Japan, so far away that, sometimes, to discover something underground coming from your lands, I have to randomly follow twisty rivers of scattered pages on the web until I forget where I started, why, how, for what reason, for when, and sometimes even why I sat at the computer. And that’s exactly what happened in this case. First, I had to remember where I was. Then how I got to these Panicsmile. Done and done: I was looking at the works of Jim O'Rourke, the reason I don’t remember. What does the good ex-Sonic Youth have to do with Japan? Simple: he lives there. Round and round, Jim ends up collaborating with a certain lady named Eiko Ishibashi, and even producing a nice little disc for her (“Carapace” which, maybe, I will review). Good. At this point, climbing a bit more up the waterfalls of the web, I discover that Ishibashi enjoyed hitting skins and cymbals in a band, the Panicsmile, indeed. We’ve arrived. So, I decide to listen to their 2004 album, “Miniatures”, and I am literally blown away.

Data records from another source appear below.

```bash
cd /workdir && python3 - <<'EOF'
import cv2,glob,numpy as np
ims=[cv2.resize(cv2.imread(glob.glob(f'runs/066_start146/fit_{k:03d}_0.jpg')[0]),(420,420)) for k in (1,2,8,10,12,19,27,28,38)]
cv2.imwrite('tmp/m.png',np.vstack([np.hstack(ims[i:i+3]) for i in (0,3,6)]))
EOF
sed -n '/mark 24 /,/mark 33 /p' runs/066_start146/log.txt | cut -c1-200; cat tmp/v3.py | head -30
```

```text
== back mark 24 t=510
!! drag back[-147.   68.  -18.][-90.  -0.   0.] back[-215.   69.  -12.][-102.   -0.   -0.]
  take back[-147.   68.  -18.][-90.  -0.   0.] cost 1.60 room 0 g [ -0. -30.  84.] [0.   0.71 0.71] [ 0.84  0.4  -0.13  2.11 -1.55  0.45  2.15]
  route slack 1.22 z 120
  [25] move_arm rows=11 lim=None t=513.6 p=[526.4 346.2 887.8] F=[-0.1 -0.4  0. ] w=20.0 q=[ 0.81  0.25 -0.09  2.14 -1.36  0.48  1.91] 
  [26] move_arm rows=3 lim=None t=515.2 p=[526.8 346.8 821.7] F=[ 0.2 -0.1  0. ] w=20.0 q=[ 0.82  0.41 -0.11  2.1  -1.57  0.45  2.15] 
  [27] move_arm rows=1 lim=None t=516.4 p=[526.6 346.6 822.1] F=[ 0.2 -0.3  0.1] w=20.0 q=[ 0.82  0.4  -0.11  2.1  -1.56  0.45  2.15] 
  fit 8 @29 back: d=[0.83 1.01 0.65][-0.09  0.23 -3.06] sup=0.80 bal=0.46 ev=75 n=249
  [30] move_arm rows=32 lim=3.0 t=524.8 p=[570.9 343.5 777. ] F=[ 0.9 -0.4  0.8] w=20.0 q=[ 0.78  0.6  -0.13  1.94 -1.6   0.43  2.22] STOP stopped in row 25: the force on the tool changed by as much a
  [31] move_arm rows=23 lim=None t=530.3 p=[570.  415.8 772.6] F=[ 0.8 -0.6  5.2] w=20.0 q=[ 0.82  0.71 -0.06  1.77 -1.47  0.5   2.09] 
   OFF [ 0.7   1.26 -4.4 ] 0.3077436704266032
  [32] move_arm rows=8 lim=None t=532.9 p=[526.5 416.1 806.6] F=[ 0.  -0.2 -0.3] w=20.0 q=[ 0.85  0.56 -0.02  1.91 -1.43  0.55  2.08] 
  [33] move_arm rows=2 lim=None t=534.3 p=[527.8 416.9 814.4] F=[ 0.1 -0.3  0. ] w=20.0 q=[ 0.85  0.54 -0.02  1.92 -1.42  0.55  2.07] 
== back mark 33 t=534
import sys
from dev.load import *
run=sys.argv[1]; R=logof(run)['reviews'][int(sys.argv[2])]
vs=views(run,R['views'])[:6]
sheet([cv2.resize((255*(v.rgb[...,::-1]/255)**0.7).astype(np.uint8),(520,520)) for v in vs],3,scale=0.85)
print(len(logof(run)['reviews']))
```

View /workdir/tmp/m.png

“101 Be Twisted” starts, and everything is irretrievably crooked, tempos, intonations, rusty guitars that counter the heavy blows on the drums (Eiko, you were so sweet on the piano...), crooked voice, abstract punk. And if we continue on “Double Meaning” things get even "worse": the territories explored are those of bloodthirsty noise-rock, serving as the foundation for a heart-wrenching chant, Sonic Youth are certainly involved (but also Nomeansno, go figure), and the guitars are witnesses, and also the riffs repeated obsessively and distorted to excess, there are two guitars, they sound like 100, and you can feel it. If reading the title “Weather Report” brings to mind Zawinul and company, you are very much mistaken, because, after a tribal loop of drums, a lightningbolt-like barrage kicks in, rhythm as syncopated and nervous beyond limits, a leading riff and the rest noise demolition. And instead, if listening to “Destination Zero”, with its riff in broken times and beautifully loud guitars you think of Don Caballero, you won’t be wrong at all. Hints of “jazz(core somehow)” that gets bastardized with the aforementioned influences, adding a touch of shabby indie turning into something completely different halfway through, can be found in “Fanatic Crisis”. You’ll easily go mad with the finale “Revolution No.71” which is nothing but a cut up/mash up/fucked up frenzy of everything and nothing, video game sounds, piano, repetitive voice, scraps of music.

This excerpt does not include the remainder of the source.